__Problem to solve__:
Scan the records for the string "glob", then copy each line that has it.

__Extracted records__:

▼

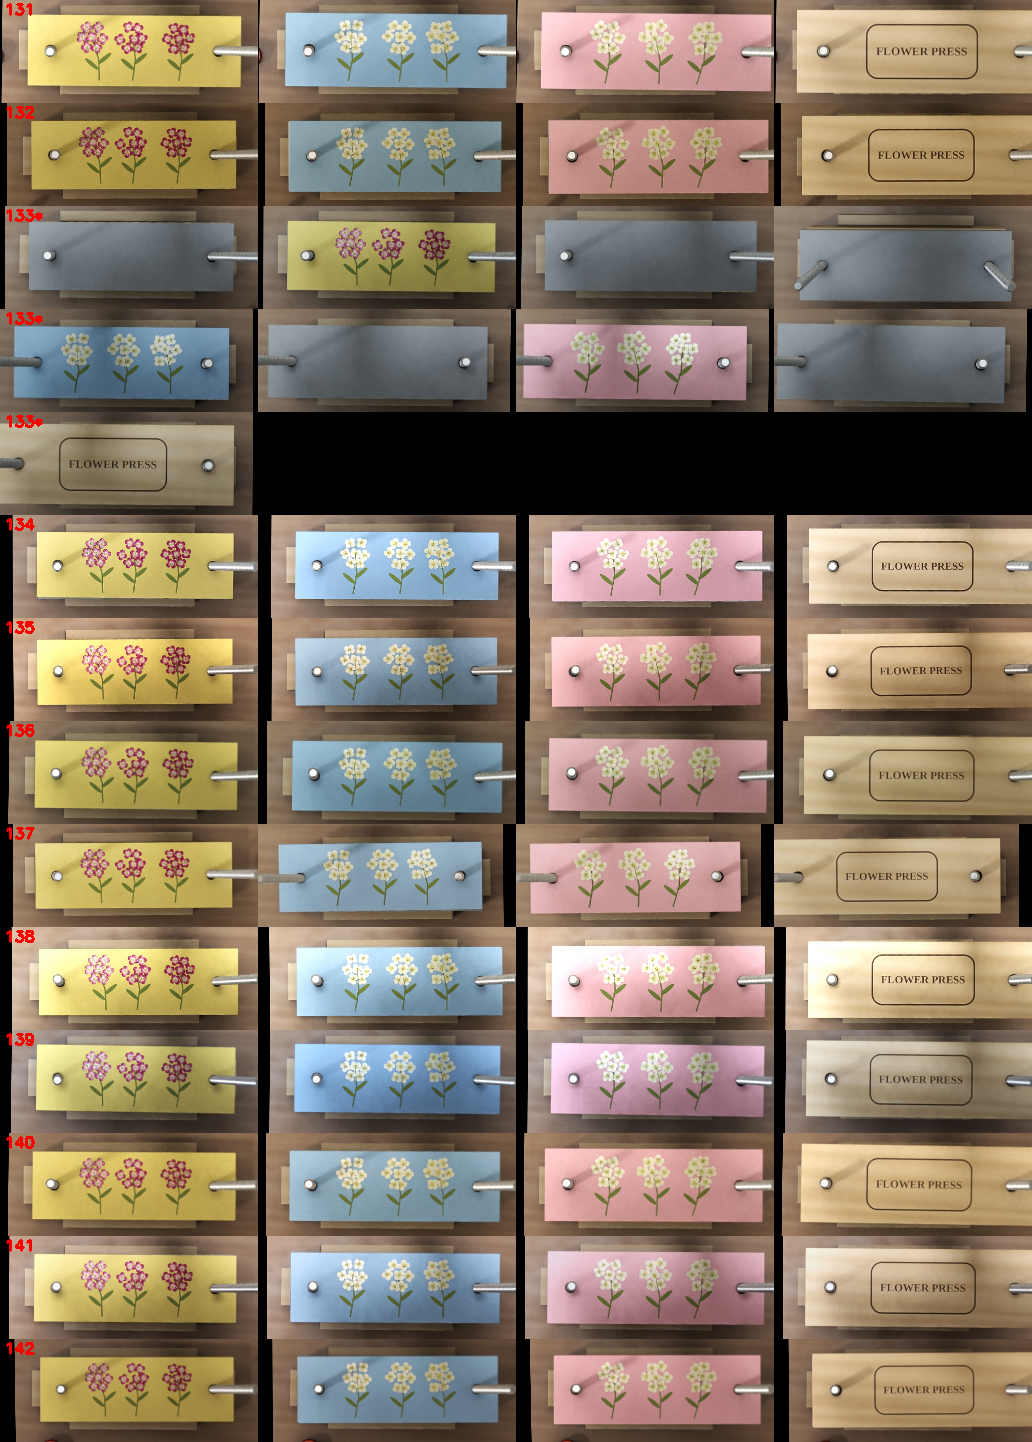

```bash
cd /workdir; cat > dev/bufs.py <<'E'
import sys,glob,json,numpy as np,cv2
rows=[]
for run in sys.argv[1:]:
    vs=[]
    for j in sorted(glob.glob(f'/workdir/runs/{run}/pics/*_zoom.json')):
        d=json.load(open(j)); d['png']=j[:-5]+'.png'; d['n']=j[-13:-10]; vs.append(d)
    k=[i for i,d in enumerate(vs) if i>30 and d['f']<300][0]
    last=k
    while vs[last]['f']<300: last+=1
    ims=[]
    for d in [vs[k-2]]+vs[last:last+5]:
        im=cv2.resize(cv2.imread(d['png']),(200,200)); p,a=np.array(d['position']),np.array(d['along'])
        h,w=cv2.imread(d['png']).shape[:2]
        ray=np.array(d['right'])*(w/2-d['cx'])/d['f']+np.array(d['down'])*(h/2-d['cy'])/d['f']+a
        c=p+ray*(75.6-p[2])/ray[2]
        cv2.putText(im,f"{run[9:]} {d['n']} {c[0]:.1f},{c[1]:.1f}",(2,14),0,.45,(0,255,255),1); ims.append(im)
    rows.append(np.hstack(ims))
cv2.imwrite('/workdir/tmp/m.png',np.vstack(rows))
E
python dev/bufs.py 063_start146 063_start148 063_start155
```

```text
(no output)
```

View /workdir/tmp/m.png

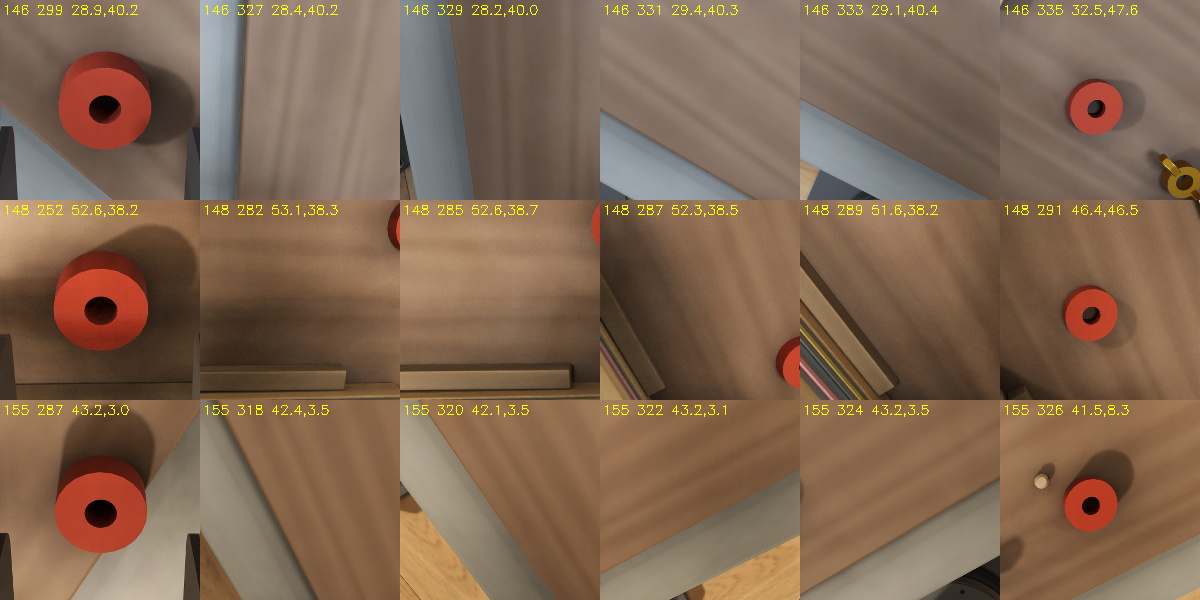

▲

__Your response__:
import sys,glob,json,numpy as np,cv2
    for j in sorted(glob.glob(f'/workdir/runs/{run}/pics/*_zoom.json')):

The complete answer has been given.